Studio album by Quad City DJ's
- Released: June 25, 1996
- Recorded: 1995–1996
- Length: 54:32
- Label: Quadrasound, Big Beat
- Producer: Jay Ski; C.C. Lemonhead;

Singles from Get On Up and Dance
- "C'mon N' Ride It (The Train)" Released: March 19, 1996;

= Get On Up and Dance =

Get On Up and Dance is the only studio album by American hip hop group Quad City DJ's. The group was made up of Jay Ski and C.C. Lemonhead, both of whom had previously worked with Chill Deal, 95 South and 69 Boyz, and producing hits such as "Whoot, There It Is" and "Tootsee Roll" for them.
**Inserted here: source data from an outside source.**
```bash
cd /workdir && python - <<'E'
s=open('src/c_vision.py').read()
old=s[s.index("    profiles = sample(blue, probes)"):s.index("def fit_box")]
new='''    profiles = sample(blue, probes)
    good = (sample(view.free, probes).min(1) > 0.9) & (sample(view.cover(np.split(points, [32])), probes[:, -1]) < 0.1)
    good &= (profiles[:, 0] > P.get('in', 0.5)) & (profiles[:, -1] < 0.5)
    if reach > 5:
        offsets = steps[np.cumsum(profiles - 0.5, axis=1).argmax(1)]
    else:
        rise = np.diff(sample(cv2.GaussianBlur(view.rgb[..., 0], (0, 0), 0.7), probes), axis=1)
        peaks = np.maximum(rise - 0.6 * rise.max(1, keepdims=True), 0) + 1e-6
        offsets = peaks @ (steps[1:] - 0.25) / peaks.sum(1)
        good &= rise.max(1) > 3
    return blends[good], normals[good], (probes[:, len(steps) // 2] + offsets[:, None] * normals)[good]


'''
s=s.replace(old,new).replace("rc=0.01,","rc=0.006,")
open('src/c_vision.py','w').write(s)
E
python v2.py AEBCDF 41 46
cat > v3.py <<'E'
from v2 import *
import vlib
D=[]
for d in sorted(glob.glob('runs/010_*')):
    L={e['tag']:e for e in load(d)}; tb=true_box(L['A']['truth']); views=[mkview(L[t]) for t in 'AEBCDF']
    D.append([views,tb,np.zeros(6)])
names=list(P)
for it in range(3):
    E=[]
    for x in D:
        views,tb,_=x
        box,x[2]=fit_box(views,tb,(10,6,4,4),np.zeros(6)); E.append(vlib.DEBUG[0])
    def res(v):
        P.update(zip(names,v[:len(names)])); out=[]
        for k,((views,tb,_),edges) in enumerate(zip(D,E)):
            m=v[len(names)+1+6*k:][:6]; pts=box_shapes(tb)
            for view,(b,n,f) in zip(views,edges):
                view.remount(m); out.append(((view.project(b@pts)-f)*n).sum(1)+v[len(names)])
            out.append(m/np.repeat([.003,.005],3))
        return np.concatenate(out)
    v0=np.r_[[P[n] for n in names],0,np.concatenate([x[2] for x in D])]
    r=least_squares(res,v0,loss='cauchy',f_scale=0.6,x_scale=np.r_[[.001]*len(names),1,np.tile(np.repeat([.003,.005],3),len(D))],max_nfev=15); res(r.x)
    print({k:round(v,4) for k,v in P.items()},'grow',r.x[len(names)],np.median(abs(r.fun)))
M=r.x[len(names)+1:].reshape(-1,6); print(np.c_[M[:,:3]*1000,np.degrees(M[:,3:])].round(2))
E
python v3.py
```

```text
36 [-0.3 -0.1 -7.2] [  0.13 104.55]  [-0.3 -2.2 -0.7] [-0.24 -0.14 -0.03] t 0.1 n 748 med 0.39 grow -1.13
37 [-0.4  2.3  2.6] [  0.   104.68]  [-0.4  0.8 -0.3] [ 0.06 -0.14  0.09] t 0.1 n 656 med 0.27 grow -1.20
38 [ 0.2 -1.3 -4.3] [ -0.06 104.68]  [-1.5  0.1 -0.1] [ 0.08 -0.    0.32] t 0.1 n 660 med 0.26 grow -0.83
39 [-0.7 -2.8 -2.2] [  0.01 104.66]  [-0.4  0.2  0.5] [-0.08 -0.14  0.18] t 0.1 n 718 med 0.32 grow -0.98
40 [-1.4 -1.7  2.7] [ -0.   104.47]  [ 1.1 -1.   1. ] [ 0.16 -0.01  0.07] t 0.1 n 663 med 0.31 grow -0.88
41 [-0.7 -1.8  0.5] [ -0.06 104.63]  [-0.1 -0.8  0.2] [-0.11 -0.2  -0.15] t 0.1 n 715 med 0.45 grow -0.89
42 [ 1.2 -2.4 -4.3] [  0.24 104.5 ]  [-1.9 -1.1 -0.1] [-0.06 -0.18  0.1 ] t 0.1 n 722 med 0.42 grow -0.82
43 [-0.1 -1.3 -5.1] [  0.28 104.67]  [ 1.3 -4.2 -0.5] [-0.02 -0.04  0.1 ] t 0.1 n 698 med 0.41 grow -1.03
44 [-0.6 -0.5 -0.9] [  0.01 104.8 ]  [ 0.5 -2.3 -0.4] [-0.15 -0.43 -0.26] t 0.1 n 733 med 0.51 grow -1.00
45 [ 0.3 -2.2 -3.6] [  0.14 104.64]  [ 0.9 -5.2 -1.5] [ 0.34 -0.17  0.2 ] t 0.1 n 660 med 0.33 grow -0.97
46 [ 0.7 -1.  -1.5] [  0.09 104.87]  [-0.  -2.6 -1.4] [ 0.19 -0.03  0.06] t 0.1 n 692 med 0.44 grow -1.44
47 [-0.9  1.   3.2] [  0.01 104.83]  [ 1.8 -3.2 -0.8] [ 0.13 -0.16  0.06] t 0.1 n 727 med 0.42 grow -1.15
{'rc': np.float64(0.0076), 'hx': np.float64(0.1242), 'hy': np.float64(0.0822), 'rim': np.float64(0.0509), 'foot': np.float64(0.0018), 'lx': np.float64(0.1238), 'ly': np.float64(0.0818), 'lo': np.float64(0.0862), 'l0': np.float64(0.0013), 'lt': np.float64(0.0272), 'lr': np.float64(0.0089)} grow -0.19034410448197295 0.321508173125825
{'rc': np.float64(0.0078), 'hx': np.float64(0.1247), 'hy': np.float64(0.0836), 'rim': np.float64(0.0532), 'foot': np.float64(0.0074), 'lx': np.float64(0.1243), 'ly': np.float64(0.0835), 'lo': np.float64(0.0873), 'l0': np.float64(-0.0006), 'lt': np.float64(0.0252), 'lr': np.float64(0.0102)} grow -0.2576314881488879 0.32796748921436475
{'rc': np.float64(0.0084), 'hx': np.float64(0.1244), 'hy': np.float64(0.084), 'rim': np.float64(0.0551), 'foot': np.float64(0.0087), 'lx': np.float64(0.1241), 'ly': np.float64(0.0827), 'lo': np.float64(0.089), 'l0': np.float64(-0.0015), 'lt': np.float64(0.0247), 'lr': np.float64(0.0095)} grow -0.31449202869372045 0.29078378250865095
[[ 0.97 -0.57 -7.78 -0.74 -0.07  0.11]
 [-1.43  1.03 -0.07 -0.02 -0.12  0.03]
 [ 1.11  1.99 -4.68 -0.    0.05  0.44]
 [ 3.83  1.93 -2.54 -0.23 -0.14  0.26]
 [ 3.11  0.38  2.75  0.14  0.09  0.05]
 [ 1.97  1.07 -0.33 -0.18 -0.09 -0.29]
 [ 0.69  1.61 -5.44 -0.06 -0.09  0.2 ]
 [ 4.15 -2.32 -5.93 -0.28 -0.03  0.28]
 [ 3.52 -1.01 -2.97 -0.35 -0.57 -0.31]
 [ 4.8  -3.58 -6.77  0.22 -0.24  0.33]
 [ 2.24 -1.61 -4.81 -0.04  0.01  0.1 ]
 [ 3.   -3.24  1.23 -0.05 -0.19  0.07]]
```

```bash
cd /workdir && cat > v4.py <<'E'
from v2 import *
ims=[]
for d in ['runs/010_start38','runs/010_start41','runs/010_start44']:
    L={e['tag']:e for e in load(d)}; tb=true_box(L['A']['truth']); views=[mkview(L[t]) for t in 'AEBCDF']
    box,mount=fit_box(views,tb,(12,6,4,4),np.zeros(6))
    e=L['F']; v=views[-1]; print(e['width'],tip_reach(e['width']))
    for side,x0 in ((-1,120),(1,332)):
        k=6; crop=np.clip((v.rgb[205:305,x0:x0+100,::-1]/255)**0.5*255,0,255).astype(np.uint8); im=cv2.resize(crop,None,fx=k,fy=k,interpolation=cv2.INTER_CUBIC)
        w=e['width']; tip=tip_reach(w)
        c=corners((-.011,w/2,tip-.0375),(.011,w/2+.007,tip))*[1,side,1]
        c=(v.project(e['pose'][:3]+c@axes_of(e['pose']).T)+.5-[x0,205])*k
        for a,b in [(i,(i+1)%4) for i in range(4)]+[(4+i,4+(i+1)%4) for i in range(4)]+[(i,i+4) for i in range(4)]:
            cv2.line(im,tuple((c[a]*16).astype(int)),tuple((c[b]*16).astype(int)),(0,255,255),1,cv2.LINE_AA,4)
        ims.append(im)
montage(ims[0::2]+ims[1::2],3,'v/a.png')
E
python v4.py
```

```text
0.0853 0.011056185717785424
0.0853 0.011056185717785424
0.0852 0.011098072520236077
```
Singer JeLanna “Lana” LaFleur was added to the group after being discovered dancing at the Tootsie Roll video shoot. Once recognized for her dancing abilities, she decided to show off her vocal skills in the studio and quickly was added as a member contributing all of the vocals to the album. The album contained the major hit single "C'mon N' Ride It (The Train)" which peaked at number 3 on the Billboard Hot 100 and went Platinum. Get On Up and Dance peaked at number 31 on the Billboard 200 and was certified Platinum by the Recording Industry Association of America (RIAA) for selling over a million copies in the United States.

==Critical reception==

Despite feeling repetitive at times and lacking tracks that match the catchability of "C'mon N' Ride It", Johnny Loftus from AllMusic said the album works best as a "harmless, humorous, and entertaining diversion" at parties, concluding that, "Hovering at an average of 132 beats per minute, Get On Up and Dance also never makes the mistake of including a ballad or an unfunny skit. It's all about dancing, all the time."

Professional ratings
Review scores
| Source | Rating |
| AllMusic | Star |
| Cash Box | (favorable) |
| Robert Christgau | Star |

==Track listing==

| No. | Title | Writer(s) | Length |
|---|---|---|---|
| 1. | "C'mon N' Ride It (The Train)" | R. Ullery | 7:31 |
| 2. | "Work Baby Work (The Prep)" |  | 5:34 |
| 3. | "Let's Do It" |  | 4:38 |
| 4. | "Quad City Funk" |  | 3:28 |
| 5. | "Hey DJ" |  | 2:10 |
| 6. | "Stomp-N-Grind" (featuring 69 Boyz) |  | 3:58 |
| 7. | "Get On Up and Dance" |  | 1:05 |
| 8. | "Summer Jam" |  | 3:23 |
| 9. | "Party Over Here" |  | 3:14 |
| 10. | "The Bass" |  | 3:58 |
| 11. | "Move to This" |  | 3:27 |
| 12. | "Ride That Bass" (featuring 69 Boyz) |  | 4:27 |
| 13. | "C'mon N' Ride It (The Train)" (Dance Remix) |  | 8:05 |

==Charts and certifications==

===Weekly charts===

| Chart (1996) | Peak position |
|---|---|
| US Billboard 200 | 31 |
| US Top R&B/Hip-Hop Albums (Billboard) | 23 |

===Year-end charts===

| Chart (1996) | Position |
|---|---|
| US Billboard 200 | 128 |
| US Top R&B/Hip-Hop Albums (Billboard) | 92 |

===Certifications===

| Region | Certification | Certified units/sales |
| United States (RIAA) | Platinum | 1,000,000^{^} |
^{^} Shipments figures based on certification alone.